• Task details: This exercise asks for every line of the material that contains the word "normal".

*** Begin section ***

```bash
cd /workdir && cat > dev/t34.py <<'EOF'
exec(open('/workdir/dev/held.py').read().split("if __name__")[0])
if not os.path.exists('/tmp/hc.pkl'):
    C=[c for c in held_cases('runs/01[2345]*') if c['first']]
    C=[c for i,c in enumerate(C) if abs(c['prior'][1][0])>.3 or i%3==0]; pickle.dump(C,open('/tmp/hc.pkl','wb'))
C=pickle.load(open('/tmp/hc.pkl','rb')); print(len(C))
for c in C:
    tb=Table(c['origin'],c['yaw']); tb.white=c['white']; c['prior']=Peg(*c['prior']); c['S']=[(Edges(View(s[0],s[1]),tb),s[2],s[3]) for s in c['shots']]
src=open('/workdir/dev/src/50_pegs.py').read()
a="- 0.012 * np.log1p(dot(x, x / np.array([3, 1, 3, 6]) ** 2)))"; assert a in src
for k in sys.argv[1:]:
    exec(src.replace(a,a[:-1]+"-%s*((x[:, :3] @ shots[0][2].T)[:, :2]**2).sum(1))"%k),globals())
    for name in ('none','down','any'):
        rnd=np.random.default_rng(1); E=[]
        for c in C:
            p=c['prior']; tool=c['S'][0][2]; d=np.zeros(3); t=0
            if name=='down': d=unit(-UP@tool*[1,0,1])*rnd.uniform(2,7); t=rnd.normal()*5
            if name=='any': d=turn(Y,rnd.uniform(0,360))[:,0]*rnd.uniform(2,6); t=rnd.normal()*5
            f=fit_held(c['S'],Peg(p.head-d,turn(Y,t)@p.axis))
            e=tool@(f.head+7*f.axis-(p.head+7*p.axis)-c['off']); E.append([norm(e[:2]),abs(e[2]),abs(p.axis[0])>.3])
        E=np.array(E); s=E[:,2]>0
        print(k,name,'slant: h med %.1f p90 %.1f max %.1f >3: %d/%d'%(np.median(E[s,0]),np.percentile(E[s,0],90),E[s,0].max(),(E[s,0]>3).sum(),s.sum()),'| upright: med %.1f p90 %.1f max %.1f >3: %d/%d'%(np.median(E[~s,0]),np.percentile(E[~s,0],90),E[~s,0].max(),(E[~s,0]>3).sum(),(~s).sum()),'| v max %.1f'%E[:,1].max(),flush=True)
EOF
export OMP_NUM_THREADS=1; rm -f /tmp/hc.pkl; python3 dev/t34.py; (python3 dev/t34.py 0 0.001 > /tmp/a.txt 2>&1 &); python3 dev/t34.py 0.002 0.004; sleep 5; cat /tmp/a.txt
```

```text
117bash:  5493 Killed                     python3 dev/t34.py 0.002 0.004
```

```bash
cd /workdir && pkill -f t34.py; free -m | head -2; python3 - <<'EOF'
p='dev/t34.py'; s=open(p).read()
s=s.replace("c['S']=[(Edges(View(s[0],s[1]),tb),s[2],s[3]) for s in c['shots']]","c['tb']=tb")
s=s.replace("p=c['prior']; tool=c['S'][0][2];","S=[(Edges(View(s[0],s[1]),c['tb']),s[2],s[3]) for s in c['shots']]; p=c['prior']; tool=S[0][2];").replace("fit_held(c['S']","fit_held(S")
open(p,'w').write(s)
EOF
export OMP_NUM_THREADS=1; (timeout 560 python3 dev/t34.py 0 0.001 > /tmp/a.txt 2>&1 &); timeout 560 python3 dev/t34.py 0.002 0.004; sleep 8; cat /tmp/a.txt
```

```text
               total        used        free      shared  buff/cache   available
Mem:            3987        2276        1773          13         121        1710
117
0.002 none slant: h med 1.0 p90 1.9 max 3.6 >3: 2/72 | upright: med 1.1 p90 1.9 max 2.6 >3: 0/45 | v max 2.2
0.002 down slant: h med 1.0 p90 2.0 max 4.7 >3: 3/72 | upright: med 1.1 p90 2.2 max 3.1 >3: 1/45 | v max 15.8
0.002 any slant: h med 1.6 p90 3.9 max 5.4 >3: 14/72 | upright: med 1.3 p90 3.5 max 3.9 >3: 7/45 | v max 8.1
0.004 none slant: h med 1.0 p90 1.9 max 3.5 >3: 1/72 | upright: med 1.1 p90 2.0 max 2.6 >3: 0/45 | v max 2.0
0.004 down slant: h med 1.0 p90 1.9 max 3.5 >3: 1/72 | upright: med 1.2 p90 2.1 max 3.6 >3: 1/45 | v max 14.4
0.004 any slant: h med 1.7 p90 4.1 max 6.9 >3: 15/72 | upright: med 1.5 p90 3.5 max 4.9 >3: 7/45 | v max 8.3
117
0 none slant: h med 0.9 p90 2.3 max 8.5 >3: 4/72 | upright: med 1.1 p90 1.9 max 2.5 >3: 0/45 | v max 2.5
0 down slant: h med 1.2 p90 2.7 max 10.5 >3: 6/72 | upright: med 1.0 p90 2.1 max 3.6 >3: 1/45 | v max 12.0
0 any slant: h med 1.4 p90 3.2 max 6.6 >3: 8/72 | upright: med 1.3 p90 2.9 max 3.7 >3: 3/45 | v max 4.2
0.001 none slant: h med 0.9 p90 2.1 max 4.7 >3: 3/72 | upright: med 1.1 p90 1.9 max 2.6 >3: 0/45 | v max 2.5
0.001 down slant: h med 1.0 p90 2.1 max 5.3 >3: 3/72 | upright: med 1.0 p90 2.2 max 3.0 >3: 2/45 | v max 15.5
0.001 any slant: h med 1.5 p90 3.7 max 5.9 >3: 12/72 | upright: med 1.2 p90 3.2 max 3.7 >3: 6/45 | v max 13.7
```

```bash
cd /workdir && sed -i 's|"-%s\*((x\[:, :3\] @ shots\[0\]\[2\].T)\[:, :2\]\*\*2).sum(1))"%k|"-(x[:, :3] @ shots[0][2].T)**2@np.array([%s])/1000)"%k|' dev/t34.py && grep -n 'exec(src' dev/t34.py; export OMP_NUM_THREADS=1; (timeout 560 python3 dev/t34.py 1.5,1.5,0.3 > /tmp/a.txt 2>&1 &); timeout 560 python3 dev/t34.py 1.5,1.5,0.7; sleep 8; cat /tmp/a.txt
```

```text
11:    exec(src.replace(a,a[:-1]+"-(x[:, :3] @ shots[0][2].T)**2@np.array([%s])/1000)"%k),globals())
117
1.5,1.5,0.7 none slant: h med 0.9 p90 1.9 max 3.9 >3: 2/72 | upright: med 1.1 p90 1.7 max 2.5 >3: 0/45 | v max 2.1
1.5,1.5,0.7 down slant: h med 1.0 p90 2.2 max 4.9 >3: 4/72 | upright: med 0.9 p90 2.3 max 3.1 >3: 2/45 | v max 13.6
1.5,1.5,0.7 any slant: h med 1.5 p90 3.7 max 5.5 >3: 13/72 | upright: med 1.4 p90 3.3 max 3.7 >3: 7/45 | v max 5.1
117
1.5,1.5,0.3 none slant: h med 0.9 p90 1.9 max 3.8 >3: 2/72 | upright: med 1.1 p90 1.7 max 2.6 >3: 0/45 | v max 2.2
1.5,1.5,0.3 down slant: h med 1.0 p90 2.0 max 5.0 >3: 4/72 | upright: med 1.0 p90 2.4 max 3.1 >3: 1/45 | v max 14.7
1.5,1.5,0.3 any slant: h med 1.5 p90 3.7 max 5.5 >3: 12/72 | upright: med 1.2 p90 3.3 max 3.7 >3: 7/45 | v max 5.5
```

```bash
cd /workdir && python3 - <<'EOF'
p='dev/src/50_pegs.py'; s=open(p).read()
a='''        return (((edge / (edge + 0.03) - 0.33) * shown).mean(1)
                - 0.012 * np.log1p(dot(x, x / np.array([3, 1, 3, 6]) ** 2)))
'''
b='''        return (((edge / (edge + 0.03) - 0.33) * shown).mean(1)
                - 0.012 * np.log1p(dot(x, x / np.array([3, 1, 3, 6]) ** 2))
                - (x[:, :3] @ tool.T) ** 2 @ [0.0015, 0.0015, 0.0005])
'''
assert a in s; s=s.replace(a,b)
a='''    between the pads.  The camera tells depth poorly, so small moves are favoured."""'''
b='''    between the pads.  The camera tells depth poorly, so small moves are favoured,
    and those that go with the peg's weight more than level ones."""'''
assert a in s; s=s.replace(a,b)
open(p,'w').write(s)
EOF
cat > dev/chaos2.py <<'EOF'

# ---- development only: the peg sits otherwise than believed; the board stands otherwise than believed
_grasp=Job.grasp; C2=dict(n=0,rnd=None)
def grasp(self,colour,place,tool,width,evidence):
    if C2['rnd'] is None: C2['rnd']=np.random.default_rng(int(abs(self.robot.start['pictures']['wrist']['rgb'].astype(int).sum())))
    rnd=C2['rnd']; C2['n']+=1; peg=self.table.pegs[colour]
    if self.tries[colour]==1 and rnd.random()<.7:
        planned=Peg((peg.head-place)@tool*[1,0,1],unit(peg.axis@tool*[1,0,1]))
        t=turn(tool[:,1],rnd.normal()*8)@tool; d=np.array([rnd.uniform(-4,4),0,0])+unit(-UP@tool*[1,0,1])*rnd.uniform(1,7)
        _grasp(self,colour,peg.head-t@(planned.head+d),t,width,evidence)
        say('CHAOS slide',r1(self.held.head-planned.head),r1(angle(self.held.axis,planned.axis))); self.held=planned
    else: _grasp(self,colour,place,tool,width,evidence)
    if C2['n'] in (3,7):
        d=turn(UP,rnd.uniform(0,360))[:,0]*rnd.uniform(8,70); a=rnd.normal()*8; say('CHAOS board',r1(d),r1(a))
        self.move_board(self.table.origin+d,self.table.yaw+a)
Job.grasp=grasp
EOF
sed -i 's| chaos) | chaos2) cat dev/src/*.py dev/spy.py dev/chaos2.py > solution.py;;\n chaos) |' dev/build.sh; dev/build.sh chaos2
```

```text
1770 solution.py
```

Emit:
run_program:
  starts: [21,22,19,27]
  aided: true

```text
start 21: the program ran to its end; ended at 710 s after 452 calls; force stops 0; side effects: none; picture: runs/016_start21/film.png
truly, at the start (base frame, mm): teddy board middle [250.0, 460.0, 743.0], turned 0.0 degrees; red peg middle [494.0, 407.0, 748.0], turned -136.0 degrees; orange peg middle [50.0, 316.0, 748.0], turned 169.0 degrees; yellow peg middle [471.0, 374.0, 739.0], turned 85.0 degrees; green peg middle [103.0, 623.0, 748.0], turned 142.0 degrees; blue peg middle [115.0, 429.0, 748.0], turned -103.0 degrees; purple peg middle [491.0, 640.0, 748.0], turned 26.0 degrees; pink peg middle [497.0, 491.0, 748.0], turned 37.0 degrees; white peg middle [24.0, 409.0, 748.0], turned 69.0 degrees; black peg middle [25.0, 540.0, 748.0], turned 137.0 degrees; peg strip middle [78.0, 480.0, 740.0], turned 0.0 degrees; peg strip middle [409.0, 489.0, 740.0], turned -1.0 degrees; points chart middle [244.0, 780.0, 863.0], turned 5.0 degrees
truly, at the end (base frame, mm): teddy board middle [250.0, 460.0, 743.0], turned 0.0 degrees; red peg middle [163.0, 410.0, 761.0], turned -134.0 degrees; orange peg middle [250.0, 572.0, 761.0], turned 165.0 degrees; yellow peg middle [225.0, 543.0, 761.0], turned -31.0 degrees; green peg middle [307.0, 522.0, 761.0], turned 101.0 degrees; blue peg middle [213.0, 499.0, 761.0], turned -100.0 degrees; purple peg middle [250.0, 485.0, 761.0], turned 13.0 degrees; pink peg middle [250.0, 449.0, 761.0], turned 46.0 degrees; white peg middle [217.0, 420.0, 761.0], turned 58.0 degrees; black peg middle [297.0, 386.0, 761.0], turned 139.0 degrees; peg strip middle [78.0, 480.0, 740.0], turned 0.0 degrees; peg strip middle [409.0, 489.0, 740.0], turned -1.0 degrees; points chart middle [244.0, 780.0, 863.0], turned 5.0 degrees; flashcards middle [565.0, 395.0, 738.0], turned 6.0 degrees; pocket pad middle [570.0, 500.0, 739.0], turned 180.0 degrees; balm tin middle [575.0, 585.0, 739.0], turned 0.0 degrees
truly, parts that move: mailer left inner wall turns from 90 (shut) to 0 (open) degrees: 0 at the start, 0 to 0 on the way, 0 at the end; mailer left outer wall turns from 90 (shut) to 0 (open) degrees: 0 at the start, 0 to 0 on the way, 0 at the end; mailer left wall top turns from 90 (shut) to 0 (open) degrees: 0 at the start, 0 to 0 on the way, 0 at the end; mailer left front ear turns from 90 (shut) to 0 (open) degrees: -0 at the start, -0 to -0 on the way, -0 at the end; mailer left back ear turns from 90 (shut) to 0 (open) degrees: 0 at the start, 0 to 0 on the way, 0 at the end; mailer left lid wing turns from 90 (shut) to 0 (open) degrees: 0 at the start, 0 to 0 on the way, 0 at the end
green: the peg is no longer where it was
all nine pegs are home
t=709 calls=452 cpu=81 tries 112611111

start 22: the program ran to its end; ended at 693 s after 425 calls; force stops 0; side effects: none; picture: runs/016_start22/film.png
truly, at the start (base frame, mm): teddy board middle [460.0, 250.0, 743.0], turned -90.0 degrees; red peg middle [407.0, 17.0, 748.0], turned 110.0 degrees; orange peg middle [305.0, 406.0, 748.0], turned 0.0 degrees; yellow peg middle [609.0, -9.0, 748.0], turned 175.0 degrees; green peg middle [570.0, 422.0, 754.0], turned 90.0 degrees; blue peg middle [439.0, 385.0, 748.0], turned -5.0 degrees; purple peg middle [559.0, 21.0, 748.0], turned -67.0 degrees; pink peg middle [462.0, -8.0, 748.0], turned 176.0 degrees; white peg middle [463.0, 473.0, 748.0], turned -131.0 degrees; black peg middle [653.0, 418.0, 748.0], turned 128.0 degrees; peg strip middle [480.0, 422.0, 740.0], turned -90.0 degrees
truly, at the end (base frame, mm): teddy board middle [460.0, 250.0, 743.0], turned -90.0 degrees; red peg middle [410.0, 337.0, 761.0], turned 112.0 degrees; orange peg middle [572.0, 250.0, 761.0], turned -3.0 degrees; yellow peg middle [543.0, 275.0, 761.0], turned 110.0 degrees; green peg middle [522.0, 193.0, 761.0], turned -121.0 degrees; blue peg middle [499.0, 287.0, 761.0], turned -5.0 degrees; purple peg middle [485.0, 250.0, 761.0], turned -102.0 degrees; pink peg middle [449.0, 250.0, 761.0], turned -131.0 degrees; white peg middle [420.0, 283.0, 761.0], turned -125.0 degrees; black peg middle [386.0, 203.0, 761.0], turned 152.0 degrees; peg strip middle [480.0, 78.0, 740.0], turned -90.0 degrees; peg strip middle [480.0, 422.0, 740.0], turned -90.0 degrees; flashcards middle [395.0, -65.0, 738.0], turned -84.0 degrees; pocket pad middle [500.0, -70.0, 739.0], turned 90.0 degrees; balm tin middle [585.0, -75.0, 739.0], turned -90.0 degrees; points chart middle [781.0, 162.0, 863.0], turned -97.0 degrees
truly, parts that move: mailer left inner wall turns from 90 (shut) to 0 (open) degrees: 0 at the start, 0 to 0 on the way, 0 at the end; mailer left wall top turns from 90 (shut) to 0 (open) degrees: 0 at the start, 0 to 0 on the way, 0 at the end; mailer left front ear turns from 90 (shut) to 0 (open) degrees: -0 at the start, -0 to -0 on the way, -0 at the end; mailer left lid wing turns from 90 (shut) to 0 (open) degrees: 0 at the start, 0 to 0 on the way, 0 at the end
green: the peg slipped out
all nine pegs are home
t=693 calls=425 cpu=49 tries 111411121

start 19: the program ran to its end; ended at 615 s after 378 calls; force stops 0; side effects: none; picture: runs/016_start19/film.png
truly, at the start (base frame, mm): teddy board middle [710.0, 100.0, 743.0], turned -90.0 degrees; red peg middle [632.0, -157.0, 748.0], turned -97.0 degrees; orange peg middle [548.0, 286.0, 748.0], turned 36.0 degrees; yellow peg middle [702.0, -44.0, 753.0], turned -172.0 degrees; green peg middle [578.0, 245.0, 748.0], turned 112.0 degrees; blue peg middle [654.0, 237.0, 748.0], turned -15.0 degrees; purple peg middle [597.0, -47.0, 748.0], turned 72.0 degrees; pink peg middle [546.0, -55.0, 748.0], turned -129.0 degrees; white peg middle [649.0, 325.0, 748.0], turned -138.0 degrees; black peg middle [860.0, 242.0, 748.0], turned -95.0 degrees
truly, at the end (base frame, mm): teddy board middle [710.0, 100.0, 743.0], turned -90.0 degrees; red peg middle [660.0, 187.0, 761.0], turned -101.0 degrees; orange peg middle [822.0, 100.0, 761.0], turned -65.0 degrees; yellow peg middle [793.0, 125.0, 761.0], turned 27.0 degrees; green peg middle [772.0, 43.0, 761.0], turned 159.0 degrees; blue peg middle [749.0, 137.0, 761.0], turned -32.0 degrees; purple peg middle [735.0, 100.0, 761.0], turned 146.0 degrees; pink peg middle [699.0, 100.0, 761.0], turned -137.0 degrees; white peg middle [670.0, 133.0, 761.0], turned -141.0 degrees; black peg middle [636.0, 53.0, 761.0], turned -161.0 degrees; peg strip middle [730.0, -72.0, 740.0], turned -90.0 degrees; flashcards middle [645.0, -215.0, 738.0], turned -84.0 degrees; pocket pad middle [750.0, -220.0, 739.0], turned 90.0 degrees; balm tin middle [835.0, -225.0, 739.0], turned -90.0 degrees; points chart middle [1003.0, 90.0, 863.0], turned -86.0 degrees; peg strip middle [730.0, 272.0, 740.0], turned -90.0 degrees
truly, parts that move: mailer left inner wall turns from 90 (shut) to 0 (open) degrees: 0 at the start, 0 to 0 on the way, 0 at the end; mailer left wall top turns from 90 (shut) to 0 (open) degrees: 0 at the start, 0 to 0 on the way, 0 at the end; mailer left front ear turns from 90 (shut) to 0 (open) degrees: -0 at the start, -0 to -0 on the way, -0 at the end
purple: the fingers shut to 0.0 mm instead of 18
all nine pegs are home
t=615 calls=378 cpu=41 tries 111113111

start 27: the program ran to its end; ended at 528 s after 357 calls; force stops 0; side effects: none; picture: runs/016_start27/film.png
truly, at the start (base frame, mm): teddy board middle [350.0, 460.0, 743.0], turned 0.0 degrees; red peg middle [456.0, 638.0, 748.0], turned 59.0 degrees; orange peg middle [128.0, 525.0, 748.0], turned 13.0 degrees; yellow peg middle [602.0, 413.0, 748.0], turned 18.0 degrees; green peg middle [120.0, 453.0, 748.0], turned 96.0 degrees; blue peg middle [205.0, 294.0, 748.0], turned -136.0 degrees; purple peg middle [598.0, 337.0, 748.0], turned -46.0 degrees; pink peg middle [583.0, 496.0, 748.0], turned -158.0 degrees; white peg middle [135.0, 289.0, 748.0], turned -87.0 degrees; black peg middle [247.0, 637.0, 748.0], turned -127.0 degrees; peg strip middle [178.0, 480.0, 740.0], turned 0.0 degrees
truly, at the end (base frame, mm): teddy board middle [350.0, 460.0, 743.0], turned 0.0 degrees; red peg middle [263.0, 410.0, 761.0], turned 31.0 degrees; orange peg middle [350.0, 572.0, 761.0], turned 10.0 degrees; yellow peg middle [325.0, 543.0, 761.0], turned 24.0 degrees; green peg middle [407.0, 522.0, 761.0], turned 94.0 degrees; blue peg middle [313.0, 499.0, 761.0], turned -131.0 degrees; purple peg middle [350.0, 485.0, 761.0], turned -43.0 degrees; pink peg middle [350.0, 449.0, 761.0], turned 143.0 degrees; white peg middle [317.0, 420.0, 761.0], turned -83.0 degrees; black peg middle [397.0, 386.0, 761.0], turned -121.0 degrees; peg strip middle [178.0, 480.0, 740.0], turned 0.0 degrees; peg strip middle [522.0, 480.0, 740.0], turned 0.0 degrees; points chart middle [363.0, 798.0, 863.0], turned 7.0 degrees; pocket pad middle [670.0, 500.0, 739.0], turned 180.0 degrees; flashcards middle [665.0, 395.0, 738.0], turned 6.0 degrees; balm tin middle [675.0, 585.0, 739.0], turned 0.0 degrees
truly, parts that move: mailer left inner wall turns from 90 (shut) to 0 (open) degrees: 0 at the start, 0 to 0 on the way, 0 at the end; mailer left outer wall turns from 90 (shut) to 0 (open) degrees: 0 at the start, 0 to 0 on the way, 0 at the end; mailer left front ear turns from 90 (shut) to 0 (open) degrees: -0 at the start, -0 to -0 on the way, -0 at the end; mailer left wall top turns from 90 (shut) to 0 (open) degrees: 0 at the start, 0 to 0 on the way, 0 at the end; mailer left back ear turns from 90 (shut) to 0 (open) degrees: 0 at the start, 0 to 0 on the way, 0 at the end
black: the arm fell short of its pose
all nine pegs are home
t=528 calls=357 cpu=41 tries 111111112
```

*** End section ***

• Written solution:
            if name=='down': d=unit(-UP@tool*[1,0,1])*rnd.uniform(2,7); t=rnd.normal()*5
            if name=='any': d=turn(Y,rnd.uniform(0,360))[:,0]*rnd.uniform(2,6); t=rnd.normal()*5
        t=turn(tool[:,1],rnd.normal()*8)@tool; d=np.array([rnd.uniform(-4,4),0,0])+unit(-UP@tool*[1,0,1])*rnd.uniform(1,7)
        d=turn(UP,rnd.uniform(0,360))[:,0]*rnd.uniform(8,70); a=rnd.normal()*8; say('CHAOS board',r1(d),r1(a))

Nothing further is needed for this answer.